Время от времени Элуа, украдкой наблюдая за Дьедоннэ, замечал, как подергивается его лицо. Адоль, вне всяких сомнений, сильно страдал, а Великий Маспи терпеть не мог смотреть на чужие страдания.
— Эй, Дьедоннэ, может, перекусим?
— Если хочешь…
— Я проголодался как волк!
Элуа достал пакет с едой, приготовленный его другом, разложил припасы на скамье и протянул Адолю колбасу. Тот покачал головой.
— Я совсем не хочу есть… только пить…
— Так ты серьезно болен, Дьедоннэ?
— Эта проклятая рука…
— Тебе бы надо сходить к врачу.
Пока Адоль утолял мучившую его жажду, Элуа спокойно жевал с видом человека, для которого всякая трапеза — священный ритуал, не терпящий никакой спешки.
— Слушай, Дьедоннэ, а тебе не интересно знать, зачем я пошел с тобой сегодня?
— Зачем?
— Чтобы поговорить!
— А-а-а…
— Вчера вечером Селестина наговорила мне кучу престранных вещей…
И Великий Маспи подробно изложил приятелю мнение своей супруги об их общих заблуждениях.
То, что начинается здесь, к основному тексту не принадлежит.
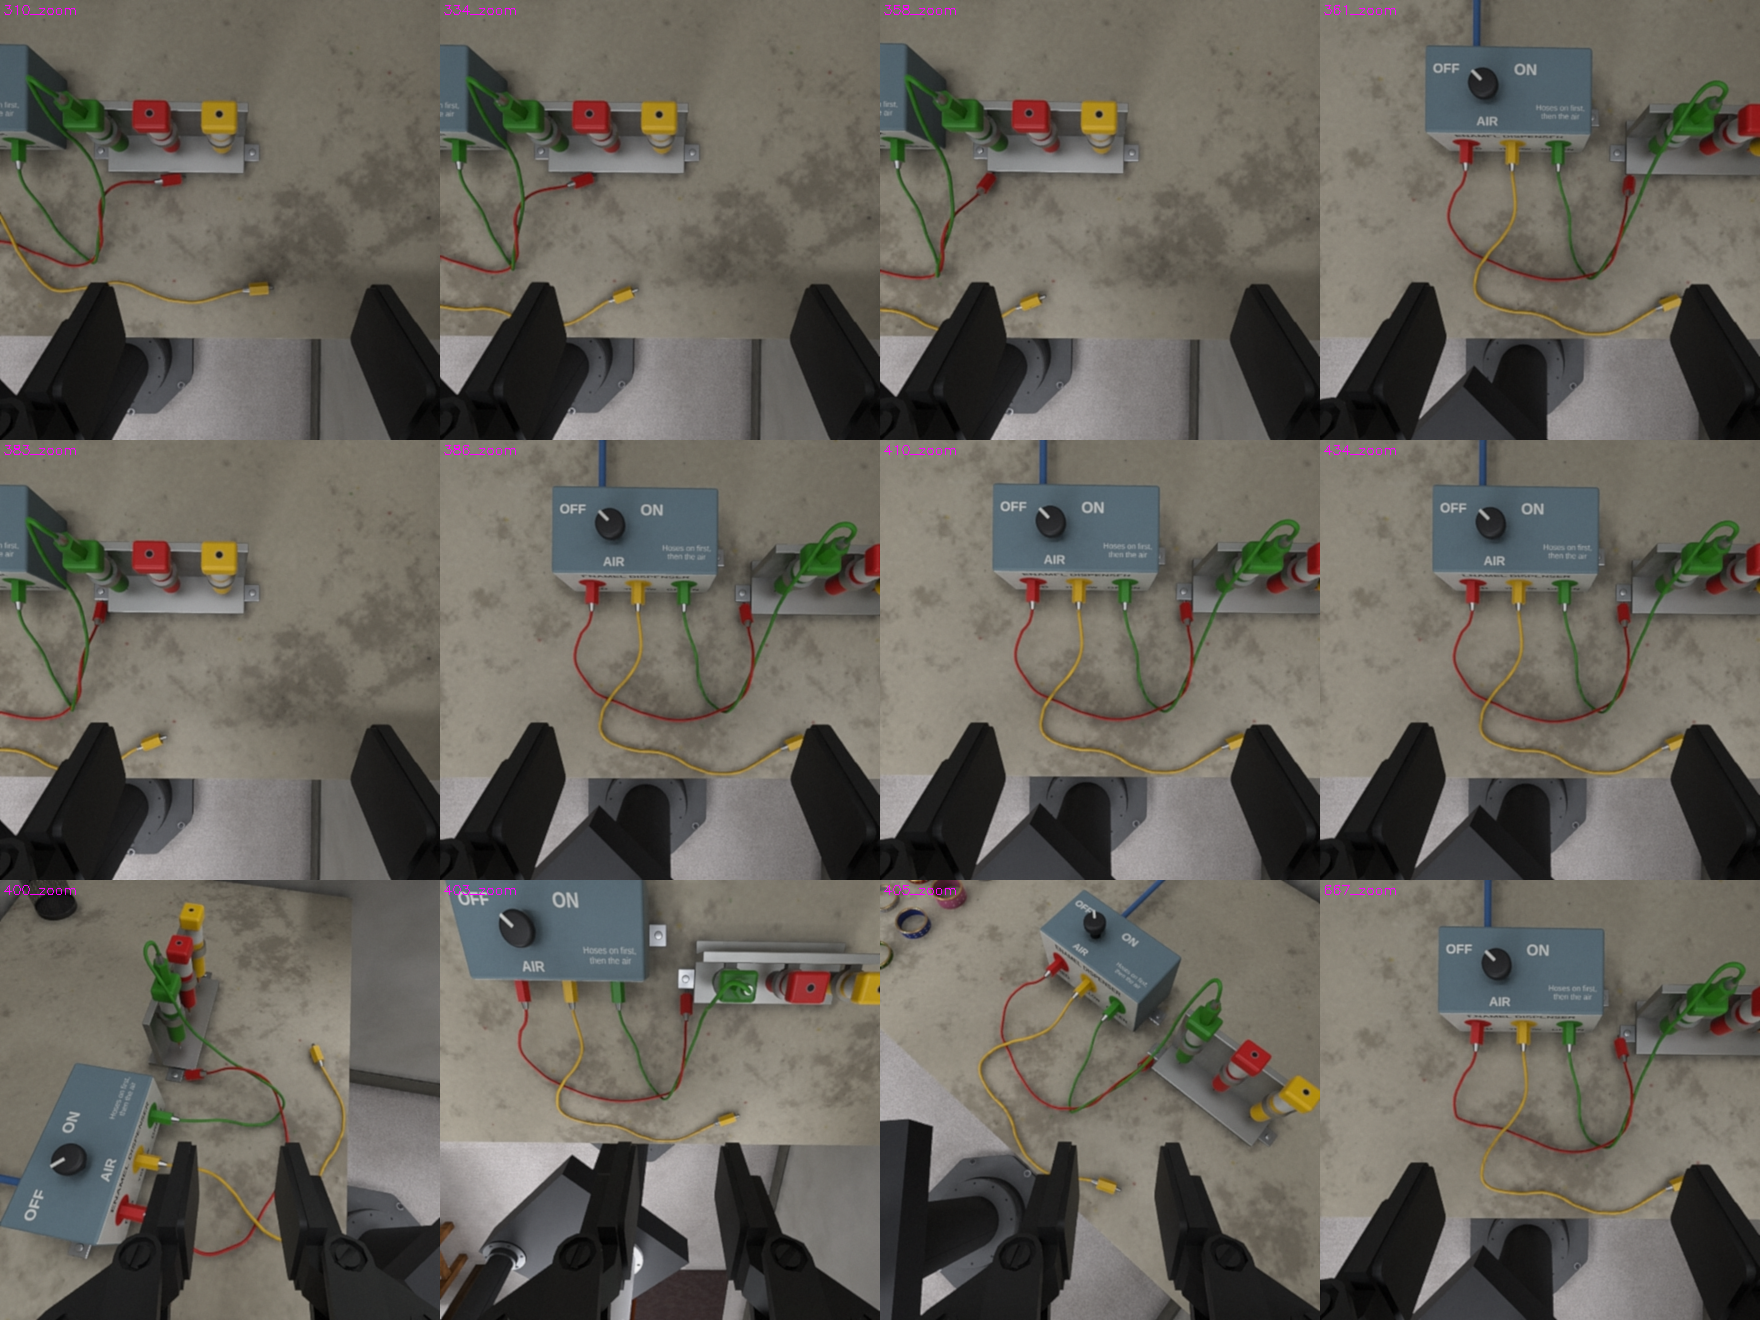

— Селестина не шибко, умна, — заключил он, — но здравого смысла у нее не отнять… Как, по-твоему, она права, Дьедоннэ, и мы с самого начала здорово промахнулись? Эй, Дьедоннэ, я с тобой разговариваю!
Адоль с видимым трудом вернулся к действительности.
— Я… прости… пожалуйста… но… но…
Элуа сразу встревожился.
— Да что с тобой, Дьедоннэ? Надеюсь, ты не хлопнешься в обморок?
— Ка… кажется, да…
Элуа едва успел перескочить через разделявшую их скамью и подхватить Адоля на руки.
— Господи Боже! Невероятно, чтобы ревматизм причинял такие муки!
Он похлопал приятеля по щекам.
— Эй, Адоль, встряхнись! Сейчас мы вернемся, и ты ляжешь в постель… а я сбегаю за врачом… если тебе совсем худо, он сделает какой-нибудь укол…
И тут он заметил струйку крови, стекавшую по тыльной стороне руки Дьедоннэ, оставляя за собой черно-красный след. Маспи на мгновение остолбенел, потом,
— Хорошенький ревматизм…
Маспи размотал бинт, и его чуть не стошнило. От раны исходил такой тяжкий дух, что ошибиться было невозможно: уже началась гангрена… За долгую жизнь Маспи не раз видел тех, кто побывал в перестрелке, и отлично знал, как выглядят пулевые ранения… Итак, Адолю прострелили руку… Элуа вернулся на свою скамейку и, наблюдая за раненым, мало-помалу прозревал чудовищную истину. Дьедоннэ… бедняга Дьедоннэ, с которым давно никто не считался… его лишь жалели… Дьедоннэ, вечно сидевший под каблуком у жены… Весь привычный Маспи мир вдруг разлетелся вдребезги. Как будто вместе с повязкой на руке старого друга он сорвал покрывало, с давних пор скрывавшее от него правду… Селестина была права… а вместе с ней — и Бруно… и Фелиси… Адоль заставил его сделать два одинаково тяжких открытия: во-первых, он, Великий Маспи, загубил собственную жизнь, а во-вторых, его лучший друг оказался последним мерзавцем. И Элуа даже не знал, за что больше сердиться на Дьедоннэ.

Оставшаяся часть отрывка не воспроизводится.